Para Aydintasbas, o governo deve pesar os prós e os contras, especialmente através do prisma das relações com a Grécia, a Europa e a administração americana de Donald Trump, para quem “a religião é um assunto importante”.

Mesmo que a conversão de Hagia Sophia em mesquita não impeça turistas de todas as religiões de visitarem o local – muitos visitam a Mesquita Azul nas proximidades todos os dias – mudar o status de um lugar tão emblemático na história do cristianismo poderia causar tensão.

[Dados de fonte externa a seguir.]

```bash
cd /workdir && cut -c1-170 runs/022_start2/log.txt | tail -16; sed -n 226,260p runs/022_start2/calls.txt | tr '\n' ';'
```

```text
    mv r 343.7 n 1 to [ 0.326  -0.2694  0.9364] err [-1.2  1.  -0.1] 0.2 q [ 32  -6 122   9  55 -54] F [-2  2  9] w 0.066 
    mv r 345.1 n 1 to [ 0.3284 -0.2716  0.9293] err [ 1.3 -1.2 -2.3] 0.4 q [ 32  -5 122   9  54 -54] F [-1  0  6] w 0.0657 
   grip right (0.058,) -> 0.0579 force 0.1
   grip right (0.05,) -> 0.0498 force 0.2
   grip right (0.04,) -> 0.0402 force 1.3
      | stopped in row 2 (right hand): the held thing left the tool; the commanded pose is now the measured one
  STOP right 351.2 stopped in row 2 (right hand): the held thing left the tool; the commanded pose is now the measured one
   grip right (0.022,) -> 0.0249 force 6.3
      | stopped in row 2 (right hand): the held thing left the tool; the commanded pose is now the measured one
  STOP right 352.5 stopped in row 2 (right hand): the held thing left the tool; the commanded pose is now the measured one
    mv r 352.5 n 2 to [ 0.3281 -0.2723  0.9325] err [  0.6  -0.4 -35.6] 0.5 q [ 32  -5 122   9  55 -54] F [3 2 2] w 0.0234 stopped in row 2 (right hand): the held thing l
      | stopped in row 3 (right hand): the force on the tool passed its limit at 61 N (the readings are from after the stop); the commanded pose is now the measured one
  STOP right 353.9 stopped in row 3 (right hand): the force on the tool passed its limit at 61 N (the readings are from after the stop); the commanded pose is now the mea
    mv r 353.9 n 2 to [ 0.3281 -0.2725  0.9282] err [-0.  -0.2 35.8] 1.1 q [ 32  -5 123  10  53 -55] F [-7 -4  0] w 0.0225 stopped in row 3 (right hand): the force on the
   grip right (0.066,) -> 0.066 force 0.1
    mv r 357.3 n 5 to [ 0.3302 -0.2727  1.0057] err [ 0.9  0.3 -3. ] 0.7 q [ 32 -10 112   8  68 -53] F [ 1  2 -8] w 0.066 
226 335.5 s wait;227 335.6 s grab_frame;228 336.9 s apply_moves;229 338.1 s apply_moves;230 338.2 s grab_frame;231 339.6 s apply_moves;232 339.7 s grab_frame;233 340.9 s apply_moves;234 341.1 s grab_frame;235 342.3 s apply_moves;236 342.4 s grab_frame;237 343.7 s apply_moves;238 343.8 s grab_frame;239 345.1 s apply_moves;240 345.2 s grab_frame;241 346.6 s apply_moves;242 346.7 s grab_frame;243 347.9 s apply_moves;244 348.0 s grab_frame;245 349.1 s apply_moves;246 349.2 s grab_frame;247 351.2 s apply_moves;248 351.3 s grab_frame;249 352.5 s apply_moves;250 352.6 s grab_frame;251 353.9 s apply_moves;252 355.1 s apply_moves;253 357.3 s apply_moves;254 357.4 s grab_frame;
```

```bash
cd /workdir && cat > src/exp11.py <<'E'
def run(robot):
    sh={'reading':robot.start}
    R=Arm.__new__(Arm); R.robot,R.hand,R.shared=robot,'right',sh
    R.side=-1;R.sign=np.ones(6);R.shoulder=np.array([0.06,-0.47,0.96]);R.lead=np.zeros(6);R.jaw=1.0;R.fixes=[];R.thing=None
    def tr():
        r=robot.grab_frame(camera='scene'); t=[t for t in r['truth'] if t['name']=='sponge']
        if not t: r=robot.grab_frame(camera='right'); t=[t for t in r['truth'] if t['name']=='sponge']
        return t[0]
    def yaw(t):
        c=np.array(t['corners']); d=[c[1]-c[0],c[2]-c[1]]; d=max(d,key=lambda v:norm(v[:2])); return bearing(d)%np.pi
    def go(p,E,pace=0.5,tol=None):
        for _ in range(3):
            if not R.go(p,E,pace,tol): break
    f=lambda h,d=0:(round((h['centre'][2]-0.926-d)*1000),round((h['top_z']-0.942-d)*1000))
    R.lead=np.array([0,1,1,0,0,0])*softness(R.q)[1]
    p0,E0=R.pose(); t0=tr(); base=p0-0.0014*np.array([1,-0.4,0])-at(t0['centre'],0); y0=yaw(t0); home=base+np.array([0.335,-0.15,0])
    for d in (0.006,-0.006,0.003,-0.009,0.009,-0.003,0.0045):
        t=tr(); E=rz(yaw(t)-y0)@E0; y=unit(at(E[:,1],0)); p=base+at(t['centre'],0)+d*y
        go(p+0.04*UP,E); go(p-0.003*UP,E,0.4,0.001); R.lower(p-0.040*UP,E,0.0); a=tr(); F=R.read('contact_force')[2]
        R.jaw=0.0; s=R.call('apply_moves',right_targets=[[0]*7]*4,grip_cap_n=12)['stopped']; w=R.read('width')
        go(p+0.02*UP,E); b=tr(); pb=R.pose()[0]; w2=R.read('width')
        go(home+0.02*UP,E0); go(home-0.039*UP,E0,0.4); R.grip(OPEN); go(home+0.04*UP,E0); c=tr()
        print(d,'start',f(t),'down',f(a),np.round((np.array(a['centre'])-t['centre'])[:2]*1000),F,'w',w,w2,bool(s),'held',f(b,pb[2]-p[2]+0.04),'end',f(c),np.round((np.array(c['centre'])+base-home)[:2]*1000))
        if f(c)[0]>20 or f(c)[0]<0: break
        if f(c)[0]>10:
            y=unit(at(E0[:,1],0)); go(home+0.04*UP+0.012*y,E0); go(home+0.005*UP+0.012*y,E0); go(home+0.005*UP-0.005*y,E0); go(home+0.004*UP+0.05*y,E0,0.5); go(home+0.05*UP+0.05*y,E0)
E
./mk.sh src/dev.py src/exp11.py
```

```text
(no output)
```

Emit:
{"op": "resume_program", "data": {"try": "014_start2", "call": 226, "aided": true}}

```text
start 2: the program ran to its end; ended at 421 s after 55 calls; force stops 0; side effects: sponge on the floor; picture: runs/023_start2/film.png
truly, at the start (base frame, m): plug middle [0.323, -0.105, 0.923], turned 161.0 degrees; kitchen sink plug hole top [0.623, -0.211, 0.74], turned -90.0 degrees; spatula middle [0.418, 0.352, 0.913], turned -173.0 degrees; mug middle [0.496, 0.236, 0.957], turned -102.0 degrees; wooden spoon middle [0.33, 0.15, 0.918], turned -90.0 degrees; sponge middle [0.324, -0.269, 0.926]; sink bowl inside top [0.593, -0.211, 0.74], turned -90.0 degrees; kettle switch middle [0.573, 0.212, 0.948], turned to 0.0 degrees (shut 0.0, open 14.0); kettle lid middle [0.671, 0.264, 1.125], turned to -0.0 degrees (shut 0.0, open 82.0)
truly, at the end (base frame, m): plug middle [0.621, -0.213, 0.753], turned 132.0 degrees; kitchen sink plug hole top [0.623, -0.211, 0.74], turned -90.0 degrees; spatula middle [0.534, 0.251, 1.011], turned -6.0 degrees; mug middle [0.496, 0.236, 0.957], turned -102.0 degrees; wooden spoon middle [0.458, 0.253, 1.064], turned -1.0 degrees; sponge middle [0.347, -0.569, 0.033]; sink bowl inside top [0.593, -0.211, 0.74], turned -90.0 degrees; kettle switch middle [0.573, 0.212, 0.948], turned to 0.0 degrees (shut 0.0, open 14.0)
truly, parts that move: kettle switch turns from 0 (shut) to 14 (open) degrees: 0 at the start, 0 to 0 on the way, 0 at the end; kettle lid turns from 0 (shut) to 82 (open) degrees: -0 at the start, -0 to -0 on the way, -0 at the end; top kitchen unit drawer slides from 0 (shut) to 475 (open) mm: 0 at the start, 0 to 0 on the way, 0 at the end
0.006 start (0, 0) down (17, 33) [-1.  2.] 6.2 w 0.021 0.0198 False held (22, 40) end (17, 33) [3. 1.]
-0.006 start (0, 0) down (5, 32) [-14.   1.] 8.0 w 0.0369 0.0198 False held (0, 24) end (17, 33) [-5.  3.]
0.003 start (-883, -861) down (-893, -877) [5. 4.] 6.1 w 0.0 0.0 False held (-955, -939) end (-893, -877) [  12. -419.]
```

“Instamos as autoridades turcas a continuarem a conservar Hagia Sophia como museu, como ilustração de seu compromisso de respeitar as tradições culturais e a rica história que moldou a República turca, e garantir que ela permaneça aberta a todos”, declarou na quarta o secretário de Estado Mike Pompeo.

O destino de Hagia Sophia também preocupa a vizinha Grécia, que monitora de perto o futuro do patrimônio bizantino na Turquia.

Também na Turquia há muitos que se opõem a essa decisão.

“Milhões de turistas a visitam todos os anos”, ressalta Sena Yildiz, uma estudante de economia. “É um lugar importante para os muçulmanos, mas também para os cristãos e para todos aqueles que amam a História”.